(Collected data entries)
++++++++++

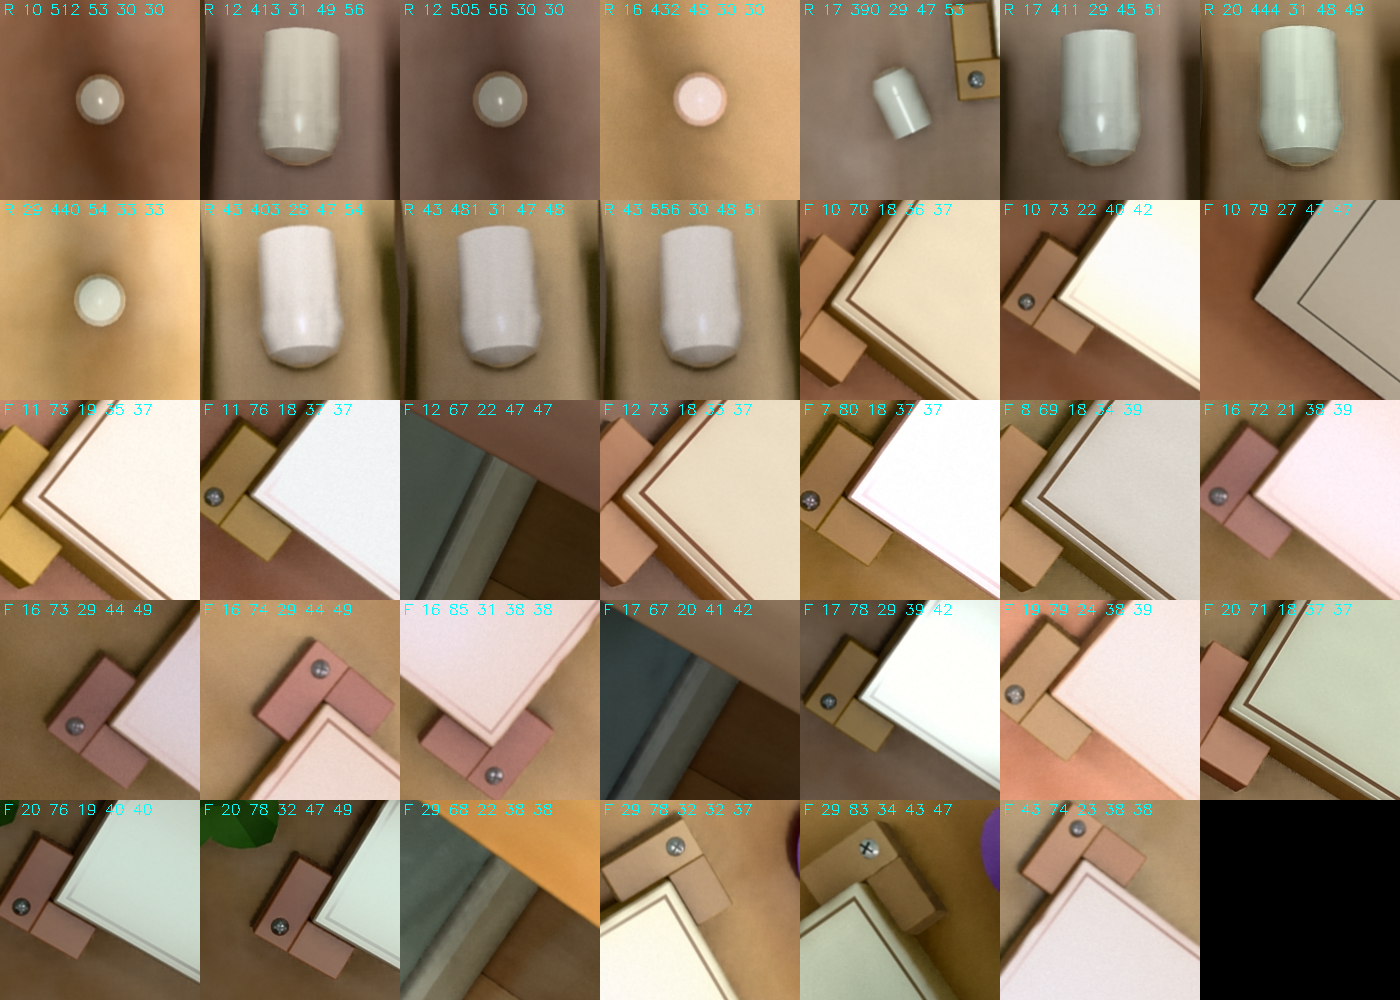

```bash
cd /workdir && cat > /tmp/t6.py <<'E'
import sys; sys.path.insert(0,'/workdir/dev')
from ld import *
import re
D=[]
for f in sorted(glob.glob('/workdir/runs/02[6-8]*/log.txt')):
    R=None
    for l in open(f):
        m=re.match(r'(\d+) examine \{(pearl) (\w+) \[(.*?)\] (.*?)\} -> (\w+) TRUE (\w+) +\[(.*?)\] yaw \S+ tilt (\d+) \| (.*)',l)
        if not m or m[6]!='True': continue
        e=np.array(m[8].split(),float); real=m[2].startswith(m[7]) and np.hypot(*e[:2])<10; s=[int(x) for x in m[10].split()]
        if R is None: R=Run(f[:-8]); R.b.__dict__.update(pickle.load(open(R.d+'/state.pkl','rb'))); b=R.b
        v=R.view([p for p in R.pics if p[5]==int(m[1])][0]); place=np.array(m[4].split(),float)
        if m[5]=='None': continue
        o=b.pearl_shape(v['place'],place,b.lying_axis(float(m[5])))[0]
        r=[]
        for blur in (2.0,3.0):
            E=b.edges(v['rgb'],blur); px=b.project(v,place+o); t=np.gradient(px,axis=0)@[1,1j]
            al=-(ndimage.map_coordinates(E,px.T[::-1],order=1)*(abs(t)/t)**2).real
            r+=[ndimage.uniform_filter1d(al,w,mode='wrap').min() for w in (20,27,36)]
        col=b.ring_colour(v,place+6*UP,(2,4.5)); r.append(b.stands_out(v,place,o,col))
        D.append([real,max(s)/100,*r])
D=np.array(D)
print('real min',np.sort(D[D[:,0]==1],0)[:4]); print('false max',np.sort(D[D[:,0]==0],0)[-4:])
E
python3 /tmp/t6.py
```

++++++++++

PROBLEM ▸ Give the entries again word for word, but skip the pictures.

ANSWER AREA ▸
```bash
cd /workdir && cat > /tmp/t6.py <<'E'
import sys; sys.path.insert(0,'/workdir/dev')
from ld import *
import re
D=[]
for f in sorted(glob.glob('/workdir/runs/02[6-8]*/log.txt')):
    R=None
    for l in open(f):
        m=re.match(r'(\d+) examine \{(pearl) (\w+) \[(.*?)\] (.*?)\} -> (\w+) TRUE (\w+) +\[(.*?)\] yaw \S+ tilt (\d+) \| (.*)',l)
        if not m or m[6]!='True': continue
        e=np.array(m[8].split(),float); real=m[2].startswith(m[7]) and np.hypot(*e[:2])<10; s=[int(x) for x in m[10].split()]
        if R is None: R=Run(f[:-8]); R.b.__dict__.update(pickle.load(open(R.d+'/state.pkl','rb'))); b=R.b
        v=R.view([p for p in R.pics if p[5]==int(m[1])][0]); place=np.array(m[4].split(),float)
        if m[5]=='None': continue
        o=b.pearl_shape(v['place'],place,b.lying_axis(float(m[5])))[0]
        r=[]
        for blur in (2.0,3.0):
            E=b.edges(v['rgb'],blur); px=b.project(v,place+o); t=np.gradient(px,axis=0)@[1,1j]
            al=-(ndimage.map_coordinates(E,px.T[::-1],order=1)*(abs(t)/t)**2).real
            r+=[ndimage.uniform_filter1d(al,w,mode='wrap').min() for w in (20,27,36)]
        col=b.ring_colour(v,place+6*UP,(2,4.5)); r.append(b.stands_out(v,place,o,col))
        D.append([real,max(s)/100,*r])
D=np.array(D)
print('real min',np.sort(D[D[:,0]==1],0)[:4]); print('false max',np.sort(D[D[:,0]==0],0)[-4:])
E
python3 /tmp/t6.py
```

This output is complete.